Not worth supporting are the Rockefeller amendment which only delays the inevitable (and essentially cedes the premise that the EPA can do this) by two years. No-go.
Neither is the Baucus amendment. Here’s how Sen. Jim Inhofe (R-OK) describes the smoke and mirrors in that amendment:
The amendment is modeled on the EPA’s "tailoring rule," which temporarily exempts smaller sources-schools, hospitals, farms, restaurants-from the EPA’s cap-and-trade regulations. That sounds good, but the rule blatantly violates the law, as the EPA changed the emissions thresholds established by Congress.
Hence the Baucus amendment: It would codify the EPA’s permitting exemptions for stationary sources that emit fewer than 75,000 tons a year of greenhouse gases. This exemption, which is actually more stringent than the EPA’s, purportedly is designed to help farmers and small businesses. But as with the Rockefeller bill, it allows the rest of the EPA’s cap-and-trade agenda to move forward. So businesses and farmers would still face higher costs for diesel and fertilizer, while small businesses would face higher electricity costs.
The American Farm Bureau is wise to the false charm of the Baucus amendment. It testified recently that, even with limited permitting exemptions, "Farmers and ranchers would still incur the higher costs of compliance passed down from utilities, refiners, and fertilizer manufacturers that are directly regulated as of January 2, 2011."

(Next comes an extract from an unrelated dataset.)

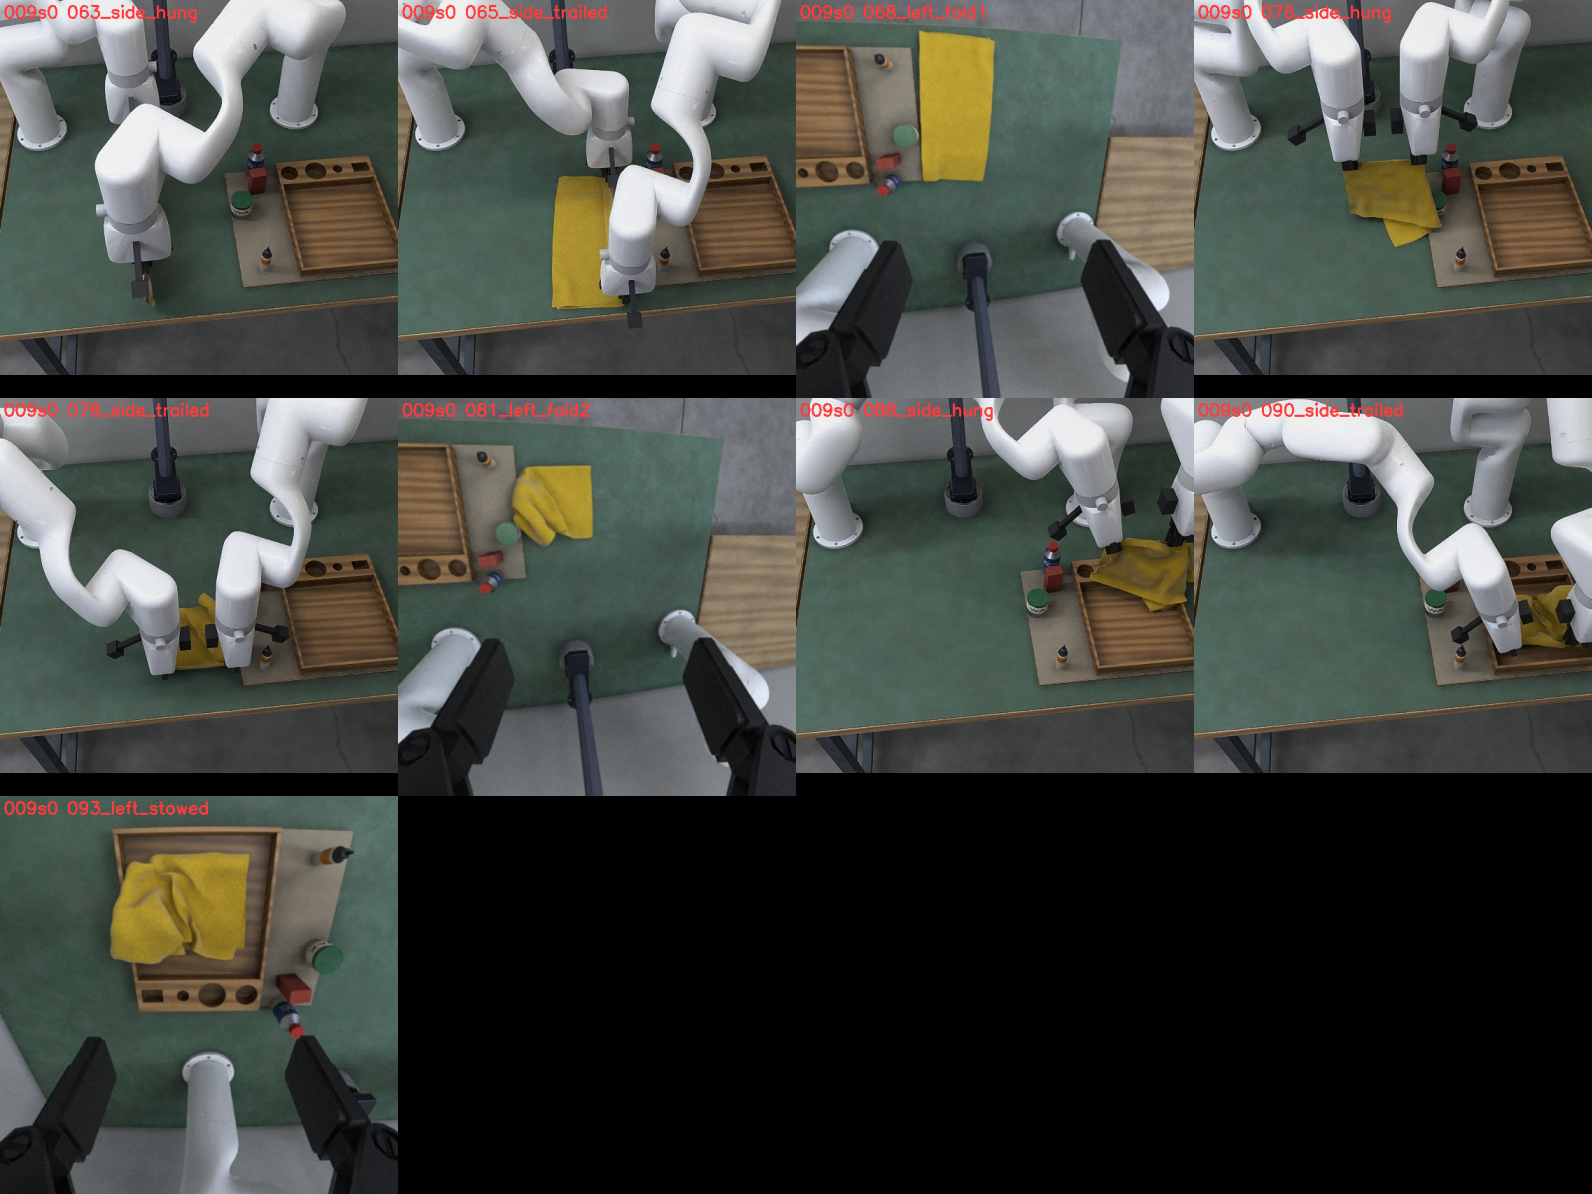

Or said another way, the Baucus amendment also validates the premise that the EPA has the power to regulate GHG and just sneaks it up on us over a longer time period. Both are unacceptable. These amendments are supposed to come up for votes very soon. If you are an activist type and want to weigh in on this with your Senator, I’d recommended you push for passage of the Inhofe-Upton Energy Tax Prevention Act (aka McConnell amendment).
Require those types of decisions be made by elected officials who are accountable to their constituencies, not appointed officials accountable to no one.